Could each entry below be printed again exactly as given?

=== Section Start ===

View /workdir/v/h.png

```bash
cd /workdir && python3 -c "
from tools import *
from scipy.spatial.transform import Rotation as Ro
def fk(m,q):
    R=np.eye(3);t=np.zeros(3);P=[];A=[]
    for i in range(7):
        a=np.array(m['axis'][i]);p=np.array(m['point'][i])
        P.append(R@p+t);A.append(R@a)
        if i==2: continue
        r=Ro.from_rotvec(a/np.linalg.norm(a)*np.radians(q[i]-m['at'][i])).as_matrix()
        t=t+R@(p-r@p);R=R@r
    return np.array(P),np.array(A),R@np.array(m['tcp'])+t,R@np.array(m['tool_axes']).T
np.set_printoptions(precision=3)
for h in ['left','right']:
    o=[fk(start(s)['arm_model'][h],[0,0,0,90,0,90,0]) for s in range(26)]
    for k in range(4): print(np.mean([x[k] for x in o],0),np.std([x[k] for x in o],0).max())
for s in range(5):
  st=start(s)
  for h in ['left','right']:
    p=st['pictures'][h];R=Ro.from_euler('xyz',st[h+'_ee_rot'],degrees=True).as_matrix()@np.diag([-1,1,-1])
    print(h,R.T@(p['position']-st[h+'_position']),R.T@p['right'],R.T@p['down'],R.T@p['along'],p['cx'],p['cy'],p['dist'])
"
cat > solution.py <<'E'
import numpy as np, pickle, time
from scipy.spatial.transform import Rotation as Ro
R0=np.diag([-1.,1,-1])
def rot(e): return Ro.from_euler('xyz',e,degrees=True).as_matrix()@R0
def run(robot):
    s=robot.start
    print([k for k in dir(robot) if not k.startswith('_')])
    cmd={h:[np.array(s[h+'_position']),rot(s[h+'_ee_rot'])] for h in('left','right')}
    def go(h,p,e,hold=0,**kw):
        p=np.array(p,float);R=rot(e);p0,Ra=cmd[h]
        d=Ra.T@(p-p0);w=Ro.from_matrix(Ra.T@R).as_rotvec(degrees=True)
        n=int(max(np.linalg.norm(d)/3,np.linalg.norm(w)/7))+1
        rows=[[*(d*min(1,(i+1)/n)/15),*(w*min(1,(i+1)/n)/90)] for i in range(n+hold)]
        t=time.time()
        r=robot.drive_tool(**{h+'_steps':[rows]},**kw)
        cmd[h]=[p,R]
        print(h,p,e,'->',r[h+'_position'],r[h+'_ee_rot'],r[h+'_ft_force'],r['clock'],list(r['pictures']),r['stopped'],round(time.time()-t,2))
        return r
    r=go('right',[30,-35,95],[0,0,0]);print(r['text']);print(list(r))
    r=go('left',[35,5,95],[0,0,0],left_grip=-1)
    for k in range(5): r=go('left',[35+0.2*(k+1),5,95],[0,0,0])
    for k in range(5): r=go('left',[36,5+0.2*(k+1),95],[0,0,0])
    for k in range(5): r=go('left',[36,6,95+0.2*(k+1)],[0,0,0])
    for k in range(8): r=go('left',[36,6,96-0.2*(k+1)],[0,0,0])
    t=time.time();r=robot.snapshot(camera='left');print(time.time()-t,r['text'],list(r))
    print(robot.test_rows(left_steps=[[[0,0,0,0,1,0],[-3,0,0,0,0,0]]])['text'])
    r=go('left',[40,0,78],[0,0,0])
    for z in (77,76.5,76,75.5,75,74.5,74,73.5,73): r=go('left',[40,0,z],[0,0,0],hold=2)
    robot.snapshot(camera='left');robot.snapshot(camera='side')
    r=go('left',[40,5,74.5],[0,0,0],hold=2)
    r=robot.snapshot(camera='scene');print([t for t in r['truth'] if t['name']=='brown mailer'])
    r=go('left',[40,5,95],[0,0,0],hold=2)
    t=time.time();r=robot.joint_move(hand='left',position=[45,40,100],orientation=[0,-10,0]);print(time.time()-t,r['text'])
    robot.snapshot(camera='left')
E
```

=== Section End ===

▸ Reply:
View /workdir/v/h.png

```bash
cd /workdir && python3 -c "
from tools import *
from scipy.spatial.transform import Rotation as Ro
def fk(m,q):
    R=np.eye(3);t=np.zeros(3);P=[];A=[]
    for i in range(7):
        a=np.array(m['axis'][i]);p=np.array(m['point'][i])
        P.append(R@p+t);A.append(R@a)
        if i==2: continue
        r=Ro.from_rotvec(a/np.linalg.norm(a)*np.radians(q[i]-m['at'][i])).as_matrix()
        t=t+R@(p-r@p);R=R@r
    return np.array(P),np.array(A),R@np.array(m['tcp'])+t,R@np.array(m['tool_axes']).T
np.set_printoptions(precision=3)
for h in ['left','right']:
    o=[fk(start(s)['arm_model'][h],[0,0,0,90,0,90,0]) for s in range(26)]
    for k in range(4): print(np.mean([x[k] for x in o],0),np.std([x[k] for x in o],0).max())
for s in range(5):
  st=start(s)
  for h in ['left','right']:
    p=st['pictures'][h];R=Ro.from_euler('xyz',st[h+'_ee_rot'],degrees=True).as_matrix()@np.diag([-1,1,-1])
    print(h,R.T@(p['position']-st[h+'_position']),R.T@p['right'],R.T@p['down'],R.T@p['along'],p['cx'],p['cy'],p['dist'])
"
cat > solution.py <<'E'
import numpy as np, pickle, time
from scipy.spatial.transform import Rotation as Ro
R0=np.diag([-1.,1,-1])
def rot(e): return Ro.from_euler('xyz',e,degrees=True).as_matrix()@R0
def run(robot):
    s=robot.start
    print([k for k in dir(robot) if not k.startswith('_')])
    cmd={h:[np.array(s[h+'_position']),rot(s[h+'_ee_rot'])] for h in('left','right')}
    def go(h,p,e,hold=0,**kw):
        p=np.array(p,float);R=rot(e);p0,Ra=cmd[h]
        d=Ra.T@(p-p0);w=Ro.from_matrix(Ra.T@R).as_rotvec(degrees=True)
        n=int(max(np.linalg.norm(d)/3,np.linalg.norm(w)/7))+1
        rows=[[*(d*min(1,(i+1)/n)/15),*(w*min(1,(i+1)/n)/90)] for i in range(n+hold)]
        t=time.time()
        r=robot.drive_tool(**{h+'_steps':[rows]},**kw)
        cmd[h]=[p,R]
        print(h,p,e,'->',r[h+'_position'],r[h+'_ee_rot'],r[h+'_ft_force'],r['clock'],list(r['pictures']),r['stopped'],round(time.time()-t,2))
        return r
    r=go('right',[30,-35,95],[0,0,0]);print(r['text']);print(list(r))
    r=go('left',[35,5,95],[0,0,0],left_grip=-1)
    for k in range(5): r=go('left',[35+0.2*(k+1),5,95],[0,0,0])
    for k in range(5): r=go('left',[36,5+0.2*(k+1),95],[0,0,0])
    for k in range(5): r=go('left',[36,6,95+0.2*(k+1)],[0,0,0])
    for k in range(8): r=go('left',[36,6,96-0.2*(k+1)],[0,0,0])
    t=time.time();r=robot.snapshot(camera='left');print(time.time()-t,r['text'],list(r))
    print(robot.test_rows(left_steps=[[[0,0,0,0,1,0],[-3,0,0,0,0,0]]])['text'])
    r=go('left',[40,0,78],[0,0,0])
    for z in (77,76.5,76,75.5,75,74.5,74,73.5,73): r=go('left',[40,0,z],[0,0,0],hold=2)
    robot.snapshot(camera='left');robot.snapshot(camera='side')
    r=go('left',[40,5,74.5],[0,0,0],hold=2)
    r=robot.snapshot(camera='scene');print([t for t in r['truth'] if t['name']=='brown mailer'])
    r=go('left',[40,5,95],[0,0,0],hold=2)
    t=time.time();r=robot.joint_move(hand='left',position=[45,40,100],orientation=[0,-10,0]);print(time.time()-t,r['text'])
    robot.snapshot(camera='left')
E
```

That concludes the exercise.